Title: All Of This Is True
Author: Lygia Day Peñaflor
Publication Date: May 31st 2018
Rating: 🌟 🌟
Miri Tan loved the book Undertow like it was a living being. So when she and her friends went to a book signing to meet the author, Fatima Ro, they concocted a plan to get close to her, even if her friends won’t admit it now. As for Jonah, well—Miri knows none of that was Fatima’s fault.
Soleil Johnston wanted to be a writer herself one day. When she and her friends started hanging out with her favorite author, Fatima Ro, she couldn’t believe their luck—especially when Jonah Nicholls started hanging out with them, too. Now, looking back, Soleil can’t believe she let Fatima manipulate her and Jonah like that. She can’t believe that she got used for a book.

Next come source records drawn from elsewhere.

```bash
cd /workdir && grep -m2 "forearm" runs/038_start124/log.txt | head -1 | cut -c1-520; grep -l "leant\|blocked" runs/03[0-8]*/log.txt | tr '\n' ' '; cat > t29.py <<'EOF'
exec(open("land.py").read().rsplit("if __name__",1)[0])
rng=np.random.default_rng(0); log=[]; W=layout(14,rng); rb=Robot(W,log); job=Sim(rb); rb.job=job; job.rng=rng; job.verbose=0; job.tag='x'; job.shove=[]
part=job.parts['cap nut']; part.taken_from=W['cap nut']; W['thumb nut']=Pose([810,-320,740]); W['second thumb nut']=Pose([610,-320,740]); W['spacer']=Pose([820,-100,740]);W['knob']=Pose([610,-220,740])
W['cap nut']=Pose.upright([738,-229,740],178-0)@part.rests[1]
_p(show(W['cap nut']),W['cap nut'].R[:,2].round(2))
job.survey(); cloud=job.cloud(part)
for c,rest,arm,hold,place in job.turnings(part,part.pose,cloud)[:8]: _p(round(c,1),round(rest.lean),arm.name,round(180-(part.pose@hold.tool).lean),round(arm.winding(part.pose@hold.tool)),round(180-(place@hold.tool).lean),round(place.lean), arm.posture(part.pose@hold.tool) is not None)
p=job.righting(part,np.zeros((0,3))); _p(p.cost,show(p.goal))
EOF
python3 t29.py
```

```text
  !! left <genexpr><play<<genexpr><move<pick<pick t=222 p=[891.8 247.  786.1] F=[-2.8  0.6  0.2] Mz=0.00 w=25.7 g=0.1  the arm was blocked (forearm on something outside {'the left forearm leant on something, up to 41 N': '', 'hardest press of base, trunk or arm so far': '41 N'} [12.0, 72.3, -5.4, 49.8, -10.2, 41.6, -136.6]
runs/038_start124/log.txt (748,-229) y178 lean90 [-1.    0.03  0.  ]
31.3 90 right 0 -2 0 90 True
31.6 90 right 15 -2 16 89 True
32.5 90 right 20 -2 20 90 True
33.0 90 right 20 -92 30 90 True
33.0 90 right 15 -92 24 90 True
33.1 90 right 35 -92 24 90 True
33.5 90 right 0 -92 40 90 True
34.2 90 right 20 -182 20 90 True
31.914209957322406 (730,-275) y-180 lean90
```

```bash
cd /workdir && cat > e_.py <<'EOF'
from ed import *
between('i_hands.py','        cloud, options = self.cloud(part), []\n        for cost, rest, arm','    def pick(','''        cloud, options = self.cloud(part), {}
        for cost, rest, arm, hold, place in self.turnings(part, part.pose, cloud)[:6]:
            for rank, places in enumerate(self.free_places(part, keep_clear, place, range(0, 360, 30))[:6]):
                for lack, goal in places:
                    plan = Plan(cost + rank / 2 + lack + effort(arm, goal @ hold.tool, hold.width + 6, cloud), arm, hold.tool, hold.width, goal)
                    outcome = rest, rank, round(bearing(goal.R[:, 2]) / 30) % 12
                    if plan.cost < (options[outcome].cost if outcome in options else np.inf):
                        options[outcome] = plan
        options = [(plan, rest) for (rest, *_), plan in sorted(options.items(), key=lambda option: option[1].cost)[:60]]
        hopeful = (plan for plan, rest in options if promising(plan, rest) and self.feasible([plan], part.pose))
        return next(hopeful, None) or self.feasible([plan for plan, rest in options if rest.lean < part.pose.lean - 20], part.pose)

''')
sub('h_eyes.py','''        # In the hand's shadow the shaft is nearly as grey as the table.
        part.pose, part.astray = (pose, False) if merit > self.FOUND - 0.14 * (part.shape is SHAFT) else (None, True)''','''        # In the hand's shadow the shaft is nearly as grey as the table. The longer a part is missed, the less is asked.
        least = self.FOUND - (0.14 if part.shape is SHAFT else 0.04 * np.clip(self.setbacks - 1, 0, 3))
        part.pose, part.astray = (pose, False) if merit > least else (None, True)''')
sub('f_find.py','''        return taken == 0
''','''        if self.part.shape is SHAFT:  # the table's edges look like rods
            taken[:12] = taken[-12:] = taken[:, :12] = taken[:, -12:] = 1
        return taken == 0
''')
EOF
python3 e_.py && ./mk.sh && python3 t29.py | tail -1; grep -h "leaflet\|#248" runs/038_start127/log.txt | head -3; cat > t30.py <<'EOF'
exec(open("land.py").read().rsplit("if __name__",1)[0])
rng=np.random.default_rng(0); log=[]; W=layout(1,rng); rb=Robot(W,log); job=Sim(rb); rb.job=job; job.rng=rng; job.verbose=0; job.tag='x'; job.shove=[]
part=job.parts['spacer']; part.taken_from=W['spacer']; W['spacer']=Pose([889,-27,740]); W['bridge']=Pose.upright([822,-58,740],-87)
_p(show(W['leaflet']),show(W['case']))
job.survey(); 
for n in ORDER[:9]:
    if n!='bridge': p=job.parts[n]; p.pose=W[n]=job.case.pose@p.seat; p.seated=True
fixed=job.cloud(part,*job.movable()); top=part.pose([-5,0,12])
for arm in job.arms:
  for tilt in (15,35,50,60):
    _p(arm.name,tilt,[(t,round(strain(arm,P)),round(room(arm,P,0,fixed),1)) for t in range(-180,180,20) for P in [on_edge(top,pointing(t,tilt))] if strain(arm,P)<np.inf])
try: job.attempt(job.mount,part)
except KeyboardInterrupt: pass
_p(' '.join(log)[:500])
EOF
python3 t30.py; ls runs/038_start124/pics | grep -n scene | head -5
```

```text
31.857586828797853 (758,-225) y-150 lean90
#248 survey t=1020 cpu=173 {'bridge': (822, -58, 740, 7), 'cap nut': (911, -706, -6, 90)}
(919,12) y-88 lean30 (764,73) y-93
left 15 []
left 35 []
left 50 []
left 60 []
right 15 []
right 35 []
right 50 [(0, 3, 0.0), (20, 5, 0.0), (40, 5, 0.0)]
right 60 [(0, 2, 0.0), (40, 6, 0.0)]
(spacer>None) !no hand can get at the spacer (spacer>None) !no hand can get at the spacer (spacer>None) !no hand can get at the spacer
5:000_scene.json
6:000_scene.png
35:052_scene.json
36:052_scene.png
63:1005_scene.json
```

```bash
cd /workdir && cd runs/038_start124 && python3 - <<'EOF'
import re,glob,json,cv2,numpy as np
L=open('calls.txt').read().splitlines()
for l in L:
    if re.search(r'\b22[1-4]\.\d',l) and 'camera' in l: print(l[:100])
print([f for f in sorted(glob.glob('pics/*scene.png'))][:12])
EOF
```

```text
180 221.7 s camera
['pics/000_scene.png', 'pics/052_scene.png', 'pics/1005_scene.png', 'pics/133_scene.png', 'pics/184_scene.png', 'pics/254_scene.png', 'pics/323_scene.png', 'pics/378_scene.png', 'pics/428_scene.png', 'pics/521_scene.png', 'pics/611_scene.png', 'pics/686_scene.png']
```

Penny Panzarella was more than the materialistic party girl everyone at the Graham School thought she was. She desperately wanted Fatima Ro to see that, and she saw her chance when Fatima asked the girls to be transparent with her. If only she’d known what would happen when Fatima learned Jonah’s secret. If only she’d known that the line between fiction and truth was more complicated than any of them imagined. . . .
Thank you to the publisher and NetGalley for providing me with an advance reading copy in exchange for an honest review!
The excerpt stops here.